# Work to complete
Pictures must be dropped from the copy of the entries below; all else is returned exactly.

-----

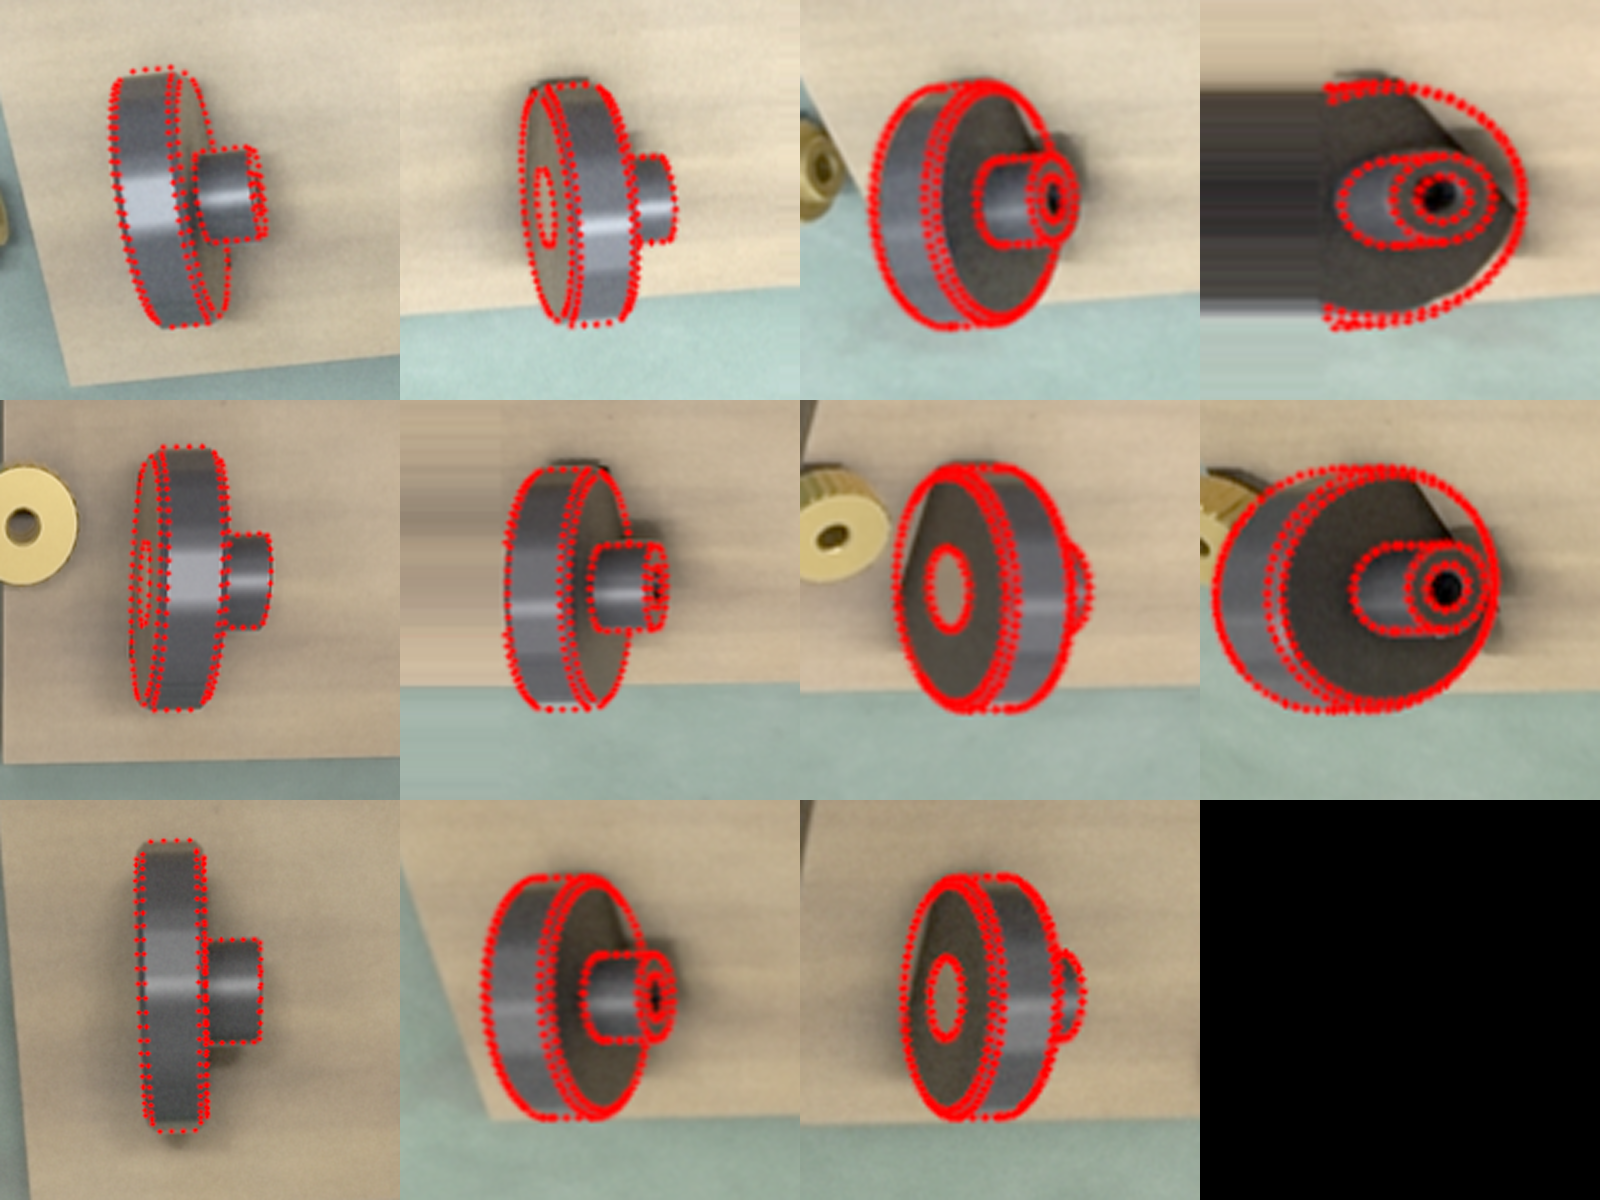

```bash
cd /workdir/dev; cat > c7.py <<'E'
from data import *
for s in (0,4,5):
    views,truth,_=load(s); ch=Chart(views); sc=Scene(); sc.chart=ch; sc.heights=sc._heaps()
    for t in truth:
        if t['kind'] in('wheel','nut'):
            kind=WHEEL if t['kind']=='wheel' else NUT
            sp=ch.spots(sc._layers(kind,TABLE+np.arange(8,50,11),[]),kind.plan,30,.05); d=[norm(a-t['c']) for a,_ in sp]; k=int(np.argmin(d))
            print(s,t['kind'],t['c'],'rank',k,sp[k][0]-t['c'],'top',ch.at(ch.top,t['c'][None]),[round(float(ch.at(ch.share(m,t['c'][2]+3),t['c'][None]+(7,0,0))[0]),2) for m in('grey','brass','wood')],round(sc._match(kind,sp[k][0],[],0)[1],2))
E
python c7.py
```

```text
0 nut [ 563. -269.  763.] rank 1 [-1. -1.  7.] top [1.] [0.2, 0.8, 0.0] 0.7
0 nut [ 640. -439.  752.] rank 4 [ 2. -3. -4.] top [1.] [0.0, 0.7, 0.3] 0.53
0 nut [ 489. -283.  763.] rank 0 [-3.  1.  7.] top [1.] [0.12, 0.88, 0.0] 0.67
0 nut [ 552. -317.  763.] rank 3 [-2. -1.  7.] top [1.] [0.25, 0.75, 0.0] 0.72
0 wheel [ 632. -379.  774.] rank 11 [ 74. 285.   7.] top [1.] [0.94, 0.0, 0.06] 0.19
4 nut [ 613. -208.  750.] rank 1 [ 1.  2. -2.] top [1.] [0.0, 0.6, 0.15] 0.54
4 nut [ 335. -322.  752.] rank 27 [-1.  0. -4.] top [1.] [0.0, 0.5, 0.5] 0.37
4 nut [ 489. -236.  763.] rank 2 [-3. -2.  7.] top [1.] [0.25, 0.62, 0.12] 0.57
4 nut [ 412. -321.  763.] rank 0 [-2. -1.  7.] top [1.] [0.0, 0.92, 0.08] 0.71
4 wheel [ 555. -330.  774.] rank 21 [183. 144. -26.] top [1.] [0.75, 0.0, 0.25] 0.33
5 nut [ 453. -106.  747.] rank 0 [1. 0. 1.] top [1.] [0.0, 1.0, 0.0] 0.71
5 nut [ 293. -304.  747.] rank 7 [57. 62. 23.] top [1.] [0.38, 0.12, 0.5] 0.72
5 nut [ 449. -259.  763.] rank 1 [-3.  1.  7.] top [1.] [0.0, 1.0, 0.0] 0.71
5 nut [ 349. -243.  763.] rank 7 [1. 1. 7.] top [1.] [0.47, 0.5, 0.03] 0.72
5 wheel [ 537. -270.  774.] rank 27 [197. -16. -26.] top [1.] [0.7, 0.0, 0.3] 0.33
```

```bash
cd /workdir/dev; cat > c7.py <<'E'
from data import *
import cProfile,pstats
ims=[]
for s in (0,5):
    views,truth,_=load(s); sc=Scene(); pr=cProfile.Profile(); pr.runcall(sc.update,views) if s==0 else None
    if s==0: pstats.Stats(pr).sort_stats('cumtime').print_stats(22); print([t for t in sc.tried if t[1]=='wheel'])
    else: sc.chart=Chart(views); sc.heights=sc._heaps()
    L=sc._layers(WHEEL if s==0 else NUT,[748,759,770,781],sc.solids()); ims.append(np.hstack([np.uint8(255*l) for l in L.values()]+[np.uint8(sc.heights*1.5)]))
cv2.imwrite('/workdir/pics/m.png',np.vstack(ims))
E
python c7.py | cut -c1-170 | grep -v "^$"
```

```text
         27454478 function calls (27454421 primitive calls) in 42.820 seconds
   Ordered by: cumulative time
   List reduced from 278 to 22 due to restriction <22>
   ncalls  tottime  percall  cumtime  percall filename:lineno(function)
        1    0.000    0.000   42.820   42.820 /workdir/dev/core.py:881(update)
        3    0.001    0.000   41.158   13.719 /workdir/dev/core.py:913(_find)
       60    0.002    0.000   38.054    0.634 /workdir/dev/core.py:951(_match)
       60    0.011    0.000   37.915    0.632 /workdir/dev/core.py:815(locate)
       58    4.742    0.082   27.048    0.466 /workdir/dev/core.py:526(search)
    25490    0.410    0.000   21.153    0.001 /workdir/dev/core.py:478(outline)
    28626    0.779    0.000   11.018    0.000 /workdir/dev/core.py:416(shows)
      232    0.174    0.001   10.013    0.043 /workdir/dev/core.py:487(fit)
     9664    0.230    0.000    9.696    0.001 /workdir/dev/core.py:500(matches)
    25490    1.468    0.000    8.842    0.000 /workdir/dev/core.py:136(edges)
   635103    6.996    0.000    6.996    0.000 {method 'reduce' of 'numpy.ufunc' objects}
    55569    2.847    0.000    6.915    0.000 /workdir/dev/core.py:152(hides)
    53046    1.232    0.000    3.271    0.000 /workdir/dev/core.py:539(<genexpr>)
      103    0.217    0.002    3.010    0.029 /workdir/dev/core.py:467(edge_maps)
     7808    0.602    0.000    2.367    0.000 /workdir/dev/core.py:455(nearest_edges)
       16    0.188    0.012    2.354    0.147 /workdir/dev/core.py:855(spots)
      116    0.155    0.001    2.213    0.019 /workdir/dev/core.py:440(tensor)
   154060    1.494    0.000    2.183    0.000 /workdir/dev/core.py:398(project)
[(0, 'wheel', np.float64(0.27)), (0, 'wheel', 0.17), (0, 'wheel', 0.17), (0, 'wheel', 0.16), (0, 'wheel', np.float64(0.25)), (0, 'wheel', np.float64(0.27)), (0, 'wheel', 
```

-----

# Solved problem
```bash
cd /workdir/dev; cat > c7.py <<'E'
from data import *
for s in (0,4,5):
    views,truth,_=load(s); ch=Chart(views); sc=Scene(); sc.chart=ch; sc.heights=sc._heaps()
    for t in truth:
        if t['kind'] in('wheel','nut'):
            kind=WHEEL if t['kind']=='wheel' else NUT
            sp=ch.spots(sc._layers(kind,TABLE+np.arange(8,50,11),[]),kind.plan,30,.05); d=[norm(a-t['c']) for a,_ in sp]; k=int(np.argmin(d))
            print(s,t['kind'],t['c'],'rank',k,sp[k][0]-t['c'],'top',ch.at(ch.top,t['c'][None]),[round(float(ch.at(ch.share(m,t['c'][2]+3),t['c'][None]+(7,0,0))[0]),2) for m in('grey','brass','wood')],round(sc._match(kind,sp[k][0],[],0)[1],2))
E
python c7.py
```

```text
0 nut [ 563. -269.  763.] rank 1 [-1. -1.  7.] top [1.] [0.2, 0.8, 0.0] 0.7
0 nut [ 640. -439.  752.] rank 4 [ 2. -3. -4.] top [1.] [0.0, 0.7, 0.3] 0.53
0 nut [ 489. -283.  763.] rank 0 [-3.  1.  7.] top [1.] [0.12, 0.88, 0.0] 0.67
0 nut [ 552. -317.  763.] rank 3 [-2. -1.  7.] top [1.] [0.25, 0.75, 0.0] 0.72
0 wheel [ 632. -379.  774.] rank 11 [ 74. 285.   7.] top [1.] [0.94, 0.0, 0.06] 0.19
4 nut [ 613. -208.  750.] rank 1 [ 1.  2. -2.] top [1.] [0.0, 0.6, 0.15] 0.54
4 nut [ 335. -322.  752.] rank 27 [-1.  0. -4.] top [1.] [0.0, 0.5, 0.5] 0.37
4 nut [ 489. -236.  763.] rank 2 [-3. -2.  7.] top [1.] [0.25, 0.62, 0.12] 0.57
4 nut [ 412. -321.  763.] rank 0 [-2. -1.  7.] top [1.] [0.0, 0.92, 0.08] 0.71
4 wheel [ 555. -330.  774.] rank 21 [183. 144. -26.] top [1.] [0.75, 0.0, 0.25] 0.33
5 nut [ 453. -106.  747.] rank 0 [1. 0. 1.] top [1.] [0.0, 1.0, 0.0] 0.71
5 nut [ 293. -304.  747.] rank 7 [57. 62. 23.] top [1.] [0.38, 0.12, 0.5] 0.72
5 nut [ 449. -259.  763.] rank 1 [-3.  1.  7.] top [1.] [0.0, 1.0, 0.0] 0.71
5 nut [ 349. -243.  763.] rank 7 [1. 1. 7.] top [1.] [0.47, 0.5, 0.03] 0.72
5 wheel [ 537. -270.  774.] rank 27 [197. -16. -26.] top [1.] [0.7, 0.0, 0.3] 0.33
```

```bash
cd /workdir/dev; cat > c7.py <<'E'
from data import *
import cProfile,pstats
ims=[]
for s in (0,5):
    views,truth,_=load(s); sc=Scene(); pr=cProfile.Profile(); pr.runcall(sc.update,views) if s==0 else None
    if s==0: pstats.Stats(pr).sort_stats('cumtime').print_stats(22); print([t for t in sc.tried if t[1]=='wheel'])
    else: sc.chart=Chart(views); sc.heights=sc._heaps()
    L=sc._layers(WHEEL if s==0 else NUT,[748,759,770,781],sc.solids()); ims.append(np.hstack([np.uint8(255*l) for l in L.values()]+[np.uint8(sc.heights*1.5)]))
cv2.imwrite('/workdir/pics/m.png',np.vstack(ims))
E
python c7.py | cut -c1-170 | grep -v "^$"
```

```text
         27454478 function calls (27454421 primitive calls) in 42.820 seconds
   Ordered by: cumulative time
   List reduced from 278 to 22 due to restriction <22>
   ncalls  tottime  percall  cumtime  percall filename:lineno(function)
        1    0.000    0.000   42.820   42.820 /workdir/dev/core.py:881(update)
        3    0.001    0.000   41.158   13.719 /workdir/dev/core.py:913(_find)
       60    0.002    0.000   38.054    0.634 /workdir/dev/core.py:951(_match)
       60    0.011    0.000   37.915    0.632 /workdir/dev/core.py:815(locate)
       58    4.742    0.082   27.048    0.466 /workdir/dev/core.py:526(search)
    25490    0.410    0.000   21.153    0.001 /workdir/dev/core.py:478(outline)
    28626    0.779    0.000   11.018    0.000 /workdir/dev/core.py:416(shows)
      232    0.174    0.001   10.013    0.043 /workdir/dev/core.py:487(fit)
     9664    0.230    0.000    9.696    0.001 /workdir/dev/core.py:500(matches)
    25490    1.468    0.000    8.842    0.000 /workdir/dev/core.py:136(edges)
   635103    6.996    0.000    6.996    0.000 {method 'reduce' of 'numpy.ufunc' objects}
    55569    2.847    0.000    6.915    0.000 /workdir/dev/core.py:152(hides)
    53046    1.232    0.000    3.271    0.000 /workdir/dev/core.py:539(<genexpr>)
      103    0.217    0.002    3.010    0.029 /workdir/dev/core.py:467(edge_maps)
     7808    0.602    0.000    2.367    0.000 /workdir/dev/core.py:455(nearest_edges)
       16    0.188    0.012    2.354    0.147 /workdir/dev/core.py:855(spots)
      116    0.155    0.001    2.213    0.019 /workdir/dev/core.py:440(tensor)
   154060    1.494    0.000    2.183    0.000 /workdir/dev/core.py:398(project)
[(0, 'wheel', np.float64(0.27)), (0, 'wheel', 0.17), (0, 'wheel', 0.17), (0, 'wheel', 0.16), (0, 'wheel', np.float64(0.25)), (0, 'wheel', np.float64(0.27)), (0, 'wheel', 
```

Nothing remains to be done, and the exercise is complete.